Sling Media launched SlingCatcher, a device that enables users to watch PC-based online video on their TVs, on 9 October. Users can also plug USB memory sticks into the device and view sideloaded video content on their TVs, as well as stream content from a primary TV to a secondary TV (or a TV in a remote location, when it is used with a Slingbox). The company developed the Slingbox – one of the first devices to allow users to stream content from a TV to a PC or mobile device – in 2005. The addition of SlingCatcher to the product portfolio completes the circle, because ownership of both devices enables users to stream content from the TV to the PC, and vice-versa (see Figure 1).

Figure 1: Slingbox and SlingCatcher device interaction [Source: Analysys Mason, 2008]
Consumers that only want to enable the flow of video content in one direction can use either device independently, but Sling Media hopes to encourage established and potential purchasers to buy the full solution, which comes as close as possible to the ideal of ‘any content, anywhere’ for broadcast and Internet video. Sling Media will sell the device through several channels – both retail outlets and online stores. In the UK, the recommended retail price for the SlingCatcher will be GBP199.99 (EUR255.48), while the latest iteration of the Slingbox is available in different versions, with prices ranging from GBP129.99 (EUR166.06) to GBP199.99.
Sling Media is one of several players that have attempted to bridge the gap between the PC and the TV. Its pricing for the SlingCatcher matches that of the entry-level Apple TV device – Apple’s proprietary digital media streamer, which is linked to iTunes (although it is also possible to access content from YouTube, following an update in June 2007). The SlingCatcher differs from most alternative solutions by offering open access to the Internet, rather than a ‘walled garden’ online video service. This advantage enables it to fully capitalise on the growing popularity and diversity of online video content. According to comScore, 27 million people watched more than 3 billion videos online in the UK during June 20081. YouTube accounted for nearly half of the videos viewed, but the rest were fragmented across a multitude of sites.
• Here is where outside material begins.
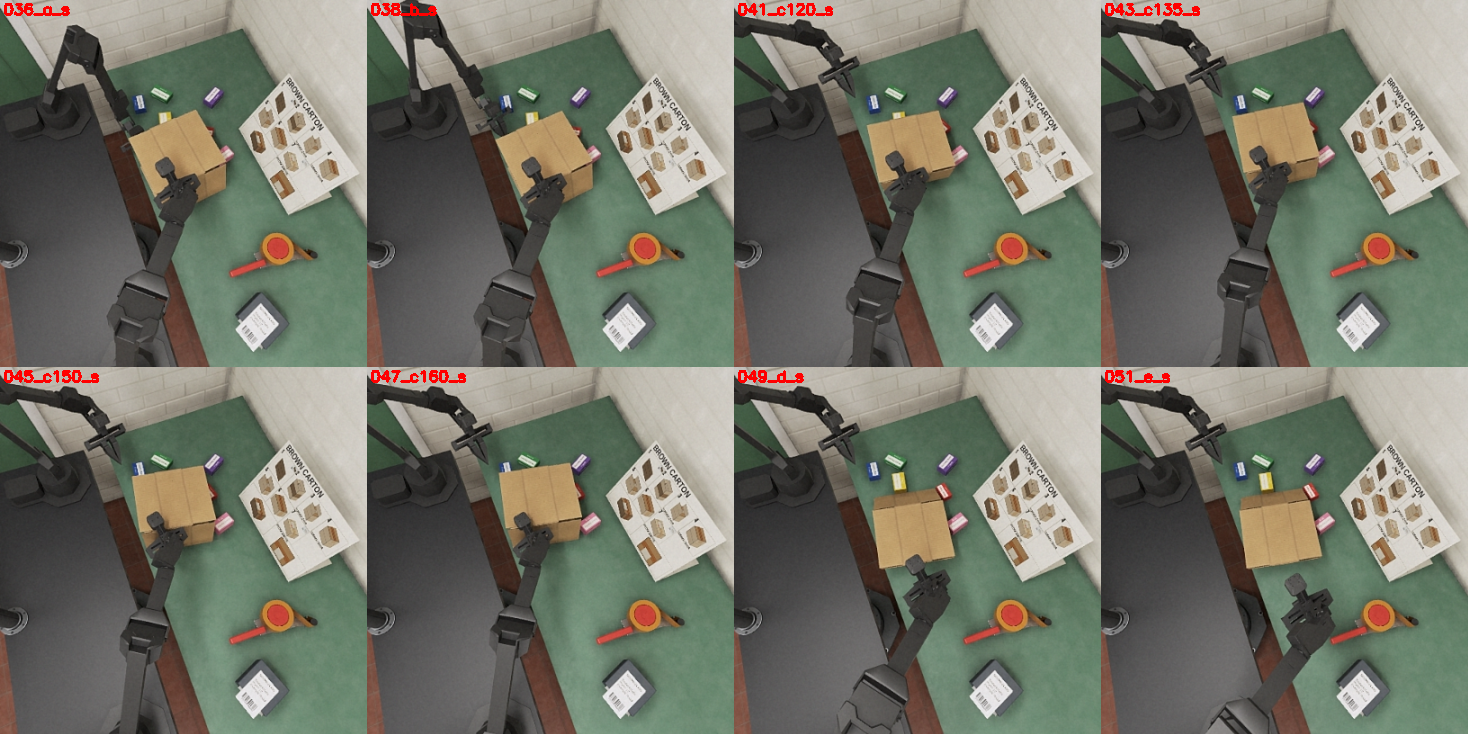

The device is well designed for its purpose, but two key obstacles could prevent it from achieving its full potential.
- The launch coincides with the worst economic crisis of recent times. The level of consumer adoption for this type of device tends not to be high – even in strong economic conditions – because it is perceived as a luxury, rather than a necessity. Purchasing SlingCatcher is unlikely to be a high priority for consumers at a time when they are tightly controlling their spending.
- Consumer awareness of media streaming devices is low. Sling Media gained considerable attention in the industry – most notably in the USA – for launching the Slingbox, but awareness of its solutions among consumers continues to be low. For most consumers, the home networking market – particularly for niche products such as media streaming devices – comprises a bewildering array of solutions from a multitude of largely unknown vendors. The resulting confusion dissuades many potential users from buying such products.
Sling Media has opted to rely predominantly on the retail channel because it has proved difficult to sell innovative products such as SlingCatcher through operator partnerships. We believe that this approach is unlikely to be the most successful for the company, largely because of the previously mentioned obstacles. Operators can play a key role in driving the adoption of new technologies: they can support consumers by making them aware of solutions and their capabilities, and by providing equipment and support as needed.
The company has a key advantage over its competitors: its strategically useful parent company. It was acquired in 2007 by EchoStar, which was best known for its ownership of DISH Network – the second-largest satellite pay-TV operator in the USA (with almost 13.8 million subscribers at June 2008). EchoStar demerged its pay-TV and infrastructure businesses in January 2008. The latter, known as EchoStar Technologies, now focuses on maintaining its fleet of satellites, as well as the design and manufacture of set-top boxes, which it sells to several pay-TV operators, such as Bell.
We believe that a far better approach for Sling Media would be to incorporate its technology within its parent company’s set-top boxes, which could then be supplied to pay-TV operators worldwide. This would enable Sling Media to complement its retail channel and achieve far greater sales volumes. By marketing the benefits of this technology to consumers and providing them with the equipment on a rental basis, pay-TV operators would be able to drive the take-up of such devices. In the current climate, consumers are much less likely to experiment with new technologies and spend GBP199.99 on hardware – the benefits of which they may not fully grasp. Distribution via the operator channel and selling the proposition as a value-added service through a monthly subscription would represent a much more viable business model. This approach also enables pay-TV operators to add online video and ‘place-shifting’ services to their offerings to complement their core pay-TV proposition.